International sales, which include UK and France, slipped by 6%, compared with a fall of 8% last year.
Gap finance executive vice- president Sabrina Simmons said: “While comparable store sales were down in October, merchandise margins were significantly higher than last year. The results reflect our stated strategy of managing the inventory tightly to support margin improvements.”
Like-for-like sales for the 13 weeks to November 3 dropped by 5%, the same as in 2006.
Gap’s North American arm recorded a 6% drop in sales over the same period, Old Navy’s sales fell 8% and Banana Republic rose 1%.
Sales at international stores declined by 4% in the 13 weeks to November 3, compared with a drop of 6% last year. Net sales for the quarter remained flat at US$3.85bn (£1.85bn).
In August, Gap appointed former Timberland retail director Michael Stanier as vice president and managing director of its UK retail and European franchise operations, heading the business’s 140-store UK arm (Drapers, August 25).

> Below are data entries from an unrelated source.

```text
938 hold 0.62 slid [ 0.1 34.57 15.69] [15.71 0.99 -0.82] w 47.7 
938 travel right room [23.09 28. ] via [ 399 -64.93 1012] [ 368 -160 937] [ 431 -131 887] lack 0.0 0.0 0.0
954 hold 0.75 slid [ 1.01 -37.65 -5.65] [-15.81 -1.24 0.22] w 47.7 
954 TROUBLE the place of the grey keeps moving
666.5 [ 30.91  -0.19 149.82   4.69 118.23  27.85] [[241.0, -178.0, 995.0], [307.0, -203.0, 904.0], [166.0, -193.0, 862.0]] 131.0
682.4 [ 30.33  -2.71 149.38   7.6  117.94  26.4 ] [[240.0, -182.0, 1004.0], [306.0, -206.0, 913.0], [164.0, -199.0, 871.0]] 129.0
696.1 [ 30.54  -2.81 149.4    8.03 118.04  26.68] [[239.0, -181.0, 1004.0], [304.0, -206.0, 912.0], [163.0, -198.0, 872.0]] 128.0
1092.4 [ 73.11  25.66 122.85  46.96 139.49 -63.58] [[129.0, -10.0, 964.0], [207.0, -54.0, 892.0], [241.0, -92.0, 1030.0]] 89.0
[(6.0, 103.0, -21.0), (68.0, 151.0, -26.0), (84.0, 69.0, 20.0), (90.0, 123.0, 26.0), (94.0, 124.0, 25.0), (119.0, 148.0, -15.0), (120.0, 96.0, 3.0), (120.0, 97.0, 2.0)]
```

Stanier is likely to lead a review of Gap’s portfolio, and it is thought that about 10 of its UK stores have already been put up for sale.
However, he is also expected to grow Gap’s operations in Turkey and Saudi Arabia, where the business has signed a franchise deal and plans to open more than 100 stores.
Gap will also launch its first UK concession for menswear, womenswear and kidswear next year at House of Fraser’s store in Victoria, west London.
A Gap kidswear concession recently opened in HoF’s store on London’s Oxford Street. Its first adult concession opened this week at HoF’s store in London Victoria. Gap will report sales on December 6.